Centro Pagina - cronaca e attualità

Senigallia

Senigallia, bufera per l'”ironia fuori luogo” sull’orientamento sessuale di un candidato FdI

Attacco frontale da parte di Fratelli d'Italia: «Immagino soltanto cosa sarebbe accaduto, se fosse successo lo stesso episodio, a parti invertite». Moncachesi: «Ecco i manipolatori sciacalli politici per eccellenza»

Massimo Bello
Massimo Bello

SENIGALLIA – Non si placa il botta e risposta tra Massimo Bello (Fratelli d’Italia), candidato al consiglio comunale senigalliese, e l’attuale assessore Enzo Monachesi, che avrebbe appellato con frasi fuori luogo Antonio De Vitto, anche’esso candidato nelle file di Fratelli d’Italia.

Monachesi avrebbe commentato su Facebook la sua scesa in campo con la frase: «Io ti ho sposato mente La Russa e la Meloni ti gridavano recchione», questo il commento oggetto della polemica.

Il post sui social di Monachesi
Il post sui social di Monachesi

«Intervengo soltanto per esprimere la mia piena solidarietà – scrive Bello – all’amico Antonio De Vitto, che conosco da sempre e con cui c’è una profonda e vera amicizia da decenni. Un amico, che ha deciso di candidarsi nelle fila di Fratelli d’Italia alle prossime ed imminenti elezioni comunali di Senigallia. Antonio è sempre stato di destra, non lo ha mai tenuto nascosto. Lo ricordo, insieme a me, in Alleanza Nazionale. In una città, nella quale è davvero difficile essere di destra, considerata la presenza di una sinistra culturalmente invadente e di potere».
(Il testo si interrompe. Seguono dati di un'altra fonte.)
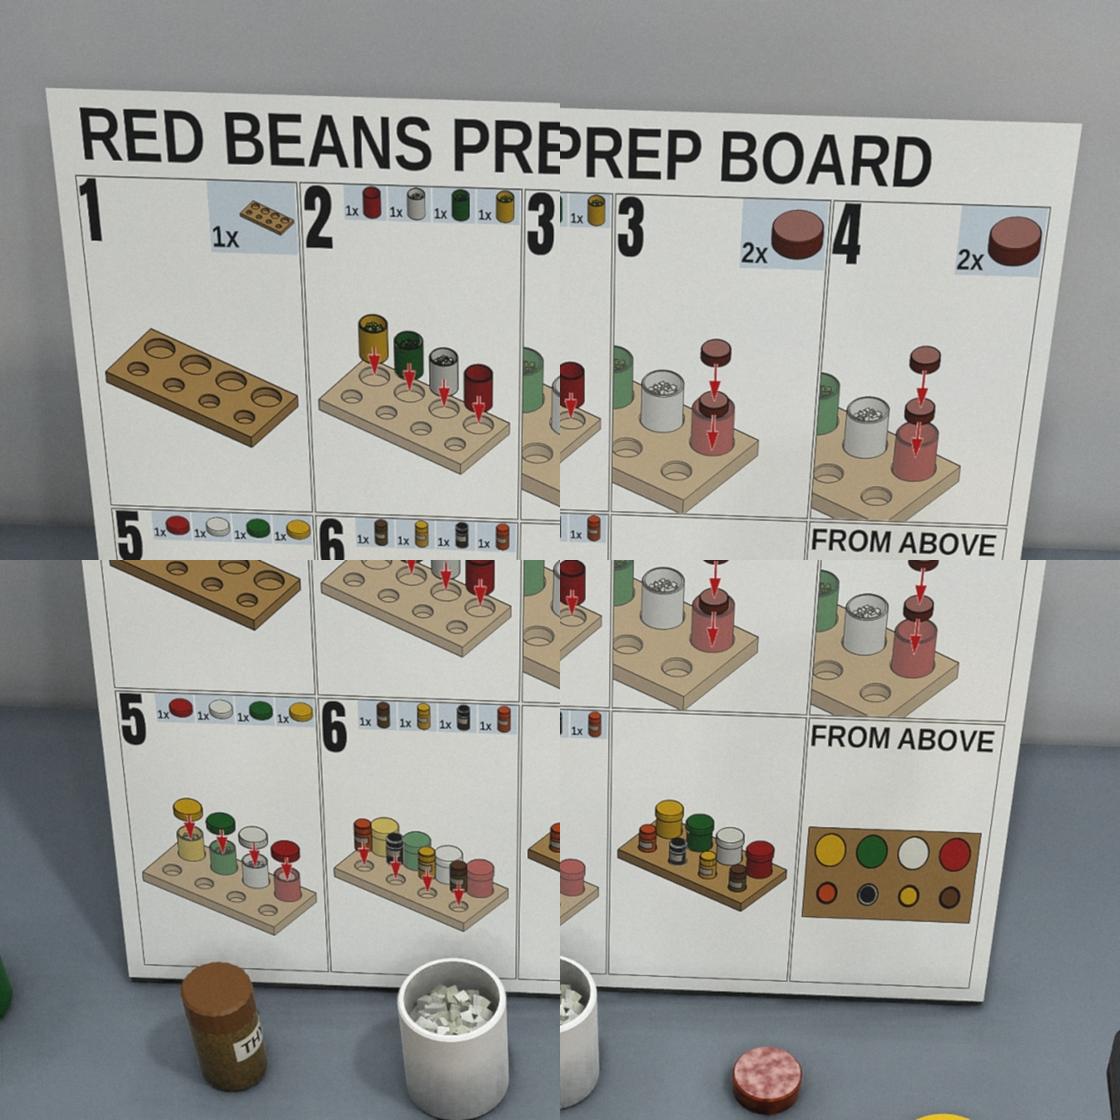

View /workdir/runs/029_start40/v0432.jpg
«L’ironia del tutto sgradevole su Facebook, di cui Tony è stato vittima, porta la firma – scrive l’esponente del partito di Giorgia Meloni Massimo Bello – dell’attuale assessore della giunta Mangialardi, al secolo Enzo Monachesi, candidato a sostegno di Volpini e del centrosinistra, che lo ha “ridicolizzato per il suo orientamento sessuale”. Un commento non solo fastidioso ed esecrabile, ma anche colmo di vile ed ingenerosa ipocrisia. Davvero di cattivo gusto»
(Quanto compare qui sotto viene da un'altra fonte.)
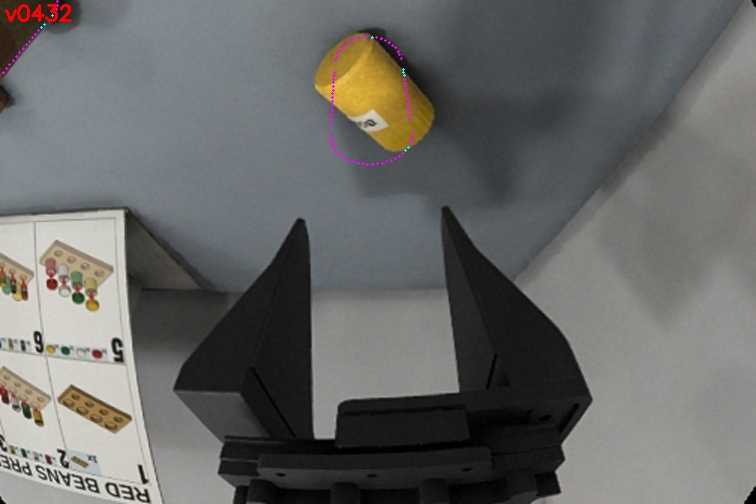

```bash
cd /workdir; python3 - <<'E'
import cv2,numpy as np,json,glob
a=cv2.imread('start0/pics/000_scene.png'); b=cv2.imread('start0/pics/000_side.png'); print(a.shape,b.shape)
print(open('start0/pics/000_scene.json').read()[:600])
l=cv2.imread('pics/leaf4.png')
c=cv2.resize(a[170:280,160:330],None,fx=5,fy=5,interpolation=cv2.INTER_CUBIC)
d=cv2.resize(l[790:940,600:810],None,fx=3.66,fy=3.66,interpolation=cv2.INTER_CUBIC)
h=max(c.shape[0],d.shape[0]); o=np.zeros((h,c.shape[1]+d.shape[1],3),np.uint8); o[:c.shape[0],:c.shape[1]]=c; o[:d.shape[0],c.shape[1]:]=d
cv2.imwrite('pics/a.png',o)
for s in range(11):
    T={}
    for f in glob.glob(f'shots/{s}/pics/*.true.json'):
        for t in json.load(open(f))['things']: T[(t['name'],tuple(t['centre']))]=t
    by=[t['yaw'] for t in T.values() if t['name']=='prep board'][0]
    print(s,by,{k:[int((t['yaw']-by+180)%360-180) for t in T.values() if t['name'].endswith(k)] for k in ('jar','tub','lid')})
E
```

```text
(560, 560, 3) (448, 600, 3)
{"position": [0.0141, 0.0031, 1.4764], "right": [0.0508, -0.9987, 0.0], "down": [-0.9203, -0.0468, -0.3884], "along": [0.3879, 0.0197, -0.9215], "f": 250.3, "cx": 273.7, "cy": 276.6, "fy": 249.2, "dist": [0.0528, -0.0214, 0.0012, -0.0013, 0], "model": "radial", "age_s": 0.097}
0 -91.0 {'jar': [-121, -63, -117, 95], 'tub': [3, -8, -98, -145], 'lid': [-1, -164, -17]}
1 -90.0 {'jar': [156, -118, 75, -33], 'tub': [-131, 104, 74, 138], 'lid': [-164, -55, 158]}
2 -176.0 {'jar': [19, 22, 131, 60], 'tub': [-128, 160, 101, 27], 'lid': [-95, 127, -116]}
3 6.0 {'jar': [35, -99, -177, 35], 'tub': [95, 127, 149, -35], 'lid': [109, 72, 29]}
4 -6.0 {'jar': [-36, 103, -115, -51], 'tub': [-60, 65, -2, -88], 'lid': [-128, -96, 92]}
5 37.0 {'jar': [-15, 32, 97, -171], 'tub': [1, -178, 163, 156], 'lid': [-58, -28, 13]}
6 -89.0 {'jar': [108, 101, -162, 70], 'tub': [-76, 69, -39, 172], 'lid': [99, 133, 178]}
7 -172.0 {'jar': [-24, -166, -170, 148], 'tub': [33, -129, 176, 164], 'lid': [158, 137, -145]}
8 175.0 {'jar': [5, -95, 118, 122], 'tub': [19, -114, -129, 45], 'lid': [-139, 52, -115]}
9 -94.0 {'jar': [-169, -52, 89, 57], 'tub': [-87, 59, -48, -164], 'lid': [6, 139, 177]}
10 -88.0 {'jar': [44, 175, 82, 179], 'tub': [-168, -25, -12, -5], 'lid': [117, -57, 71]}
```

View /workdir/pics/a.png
E conclude: «Ovviamente, da sinistra, alcun messaggio di solidarietà per De Vitto, neppure dallo stesso assessore. Tanto meno alcuna condanna dell’episodio da parte di quanti, a sinistra, si fregiano dell’arcobaleno, quale simbolo di pace e di solidarietà! Immagino soltanto cosa sarebbe accaduto, se fosse successo lo stesso episodio, a parti invertite!».
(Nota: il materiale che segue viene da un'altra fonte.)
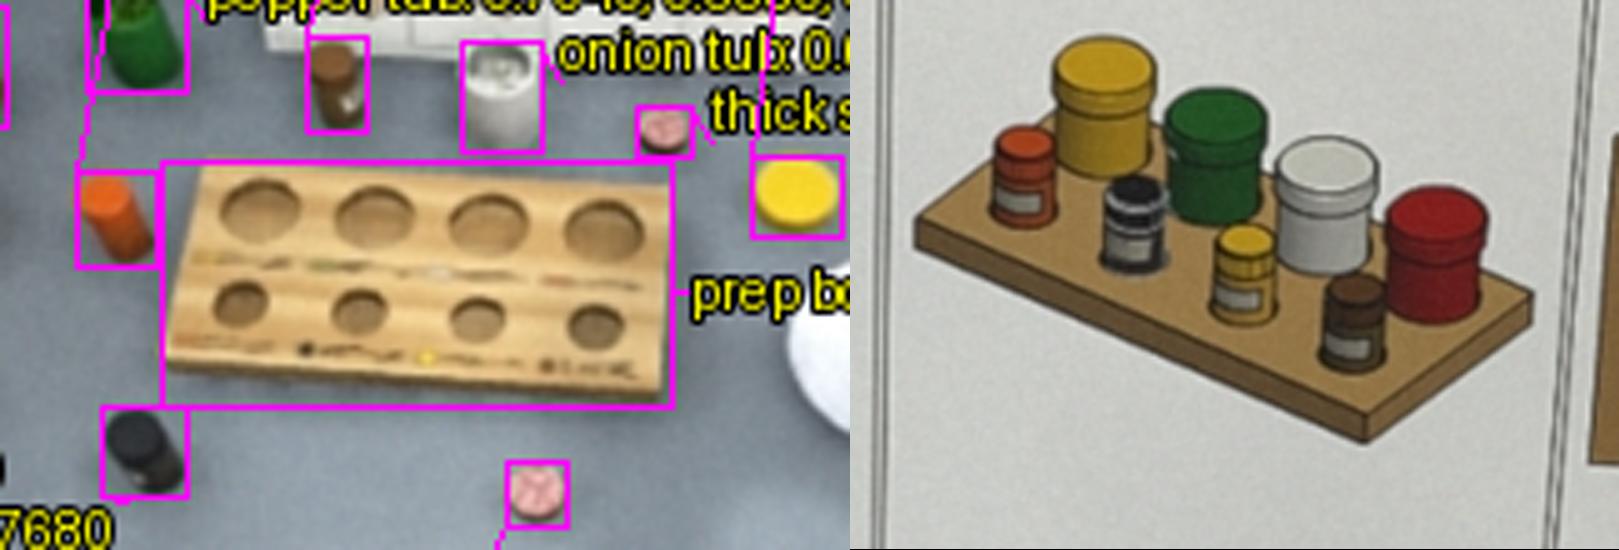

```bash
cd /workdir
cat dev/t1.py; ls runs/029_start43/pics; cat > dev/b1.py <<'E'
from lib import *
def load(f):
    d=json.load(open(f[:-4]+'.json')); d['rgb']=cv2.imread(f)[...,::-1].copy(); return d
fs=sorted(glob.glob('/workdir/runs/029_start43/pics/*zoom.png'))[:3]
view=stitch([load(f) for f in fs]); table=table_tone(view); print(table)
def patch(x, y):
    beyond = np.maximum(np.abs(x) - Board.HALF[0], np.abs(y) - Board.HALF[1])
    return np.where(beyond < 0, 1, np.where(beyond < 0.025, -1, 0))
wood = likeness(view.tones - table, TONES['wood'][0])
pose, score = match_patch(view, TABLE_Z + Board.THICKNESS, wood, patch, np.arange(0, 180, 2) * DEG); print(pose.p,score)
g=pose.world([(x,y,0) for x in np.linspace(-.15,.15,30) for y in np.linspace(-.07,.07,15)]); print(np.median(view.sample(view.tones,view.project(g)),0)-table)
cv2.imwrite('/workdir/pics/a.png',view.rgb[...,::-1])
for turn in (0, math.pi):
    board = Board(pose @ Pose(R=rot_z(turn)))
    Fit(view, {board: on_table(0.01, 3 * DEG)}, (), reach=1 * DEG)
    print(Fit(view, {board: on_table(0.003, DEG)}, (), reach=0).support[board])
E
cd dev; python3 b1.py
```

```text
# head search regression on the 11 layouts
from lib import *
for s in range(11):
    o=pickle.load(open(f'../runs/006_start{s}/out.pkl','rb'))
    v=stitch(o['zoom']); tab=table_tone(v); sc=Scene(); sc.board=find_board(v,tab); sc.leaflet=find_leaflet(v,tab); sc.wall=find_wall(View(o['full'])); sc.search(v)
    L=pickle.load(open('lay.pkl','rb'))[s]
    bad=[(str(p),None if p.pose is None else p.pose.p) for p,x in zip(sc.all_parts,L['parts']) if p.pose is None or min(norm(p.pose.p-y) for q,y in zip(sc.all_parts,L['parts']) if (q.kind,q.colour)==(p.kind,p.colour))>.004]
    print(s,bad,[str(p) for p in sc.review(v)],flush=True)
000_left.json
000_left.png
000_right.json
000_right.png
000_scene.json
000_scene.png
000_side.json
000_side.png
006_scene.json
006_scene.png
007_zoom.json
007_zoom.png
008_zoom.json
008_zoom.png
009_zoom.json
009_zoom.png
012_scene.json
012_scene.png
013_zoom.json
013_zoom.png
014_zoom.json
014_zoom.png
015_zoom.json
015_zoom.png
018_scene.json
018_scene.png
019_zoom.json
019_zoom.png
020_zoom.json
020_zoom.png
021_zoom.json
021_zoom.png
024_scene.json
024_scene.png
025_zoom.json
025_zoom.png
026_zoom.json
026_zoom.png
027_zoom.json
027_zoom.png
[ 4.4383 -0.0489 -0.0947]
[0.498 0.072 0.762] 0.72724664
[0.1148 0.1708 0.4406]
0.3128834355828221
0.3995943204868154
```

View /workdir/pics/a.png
Al riguardo è intervenuto anche Andrea Cesanelli di + Europa + Senigallia: «Fa piacere vedere che un esponente di destra, sia pure solo locale, si prodighi a difendere un omosessuale da quello che viene percepito come un attacco di genere; ci piace pensare che i costumi e le idee di questo nostro Paese sono così progrediti che anche le formazioni politiche, diciamo più conservatrici, sembrano trovare nel rispetto e nella tolleranza un valore condiviso e condivisibile. Noi di +Senigallia, espressione locale di +Europa, non possiamo che associarci nella stigmatizzazione di qualunque attacco fatto ad una persona solo per il suo orientamento sessuale. Le nostre origini ci portano, per Dna politico, a difendere senza dubbi o esitazioni i membri di qualunque minoranza quando essi vengono attaccati solo e soltanto per essere appunto membri di una minoranza e nient’altro. De Vitto come Bello sono per noi, come per Monachesi, degli avversari politici ma se attaccati saranno, saranno attaccati intorno alle loro capacità o non capacità politiche, amministrative, comunicative. Ma se è vero che l’uscita di Monachesi è stata discutibile, è anche vero che viene il sospetto che abbia stimolato una reazione più che altro perché tocca un tasto delicato e fragile ovvero il rapporto tra l’ideologia di Fratelli d’Italia e la considerazione che in esso si fa dei diritti delle minoranze»

Enzo Monachesi
Enzo Monachesi

«Ma quale ironia – ha respinto al mittente le accuse l’assessore Monachesi -; ecco i manipolatori sciacalli politici per eccellenza… Sì, lo ripeto con convinzione: quando io lottavo per i diritti della comunità gay tutta i rappresentanti di questo partito non solo erano contrari a qualsiasi legge a favore di nuovi diritti per la comunità omosessuale ma apostrofavano in maniera becera l’attuale candidato. Rimane nel mio cuore l’emozione grande di quel giorno speciale in cui io e il sindaco Mangialardi con grande felicità e orgoglio celebrammo il primo matrimonio tra due uomini innamorati».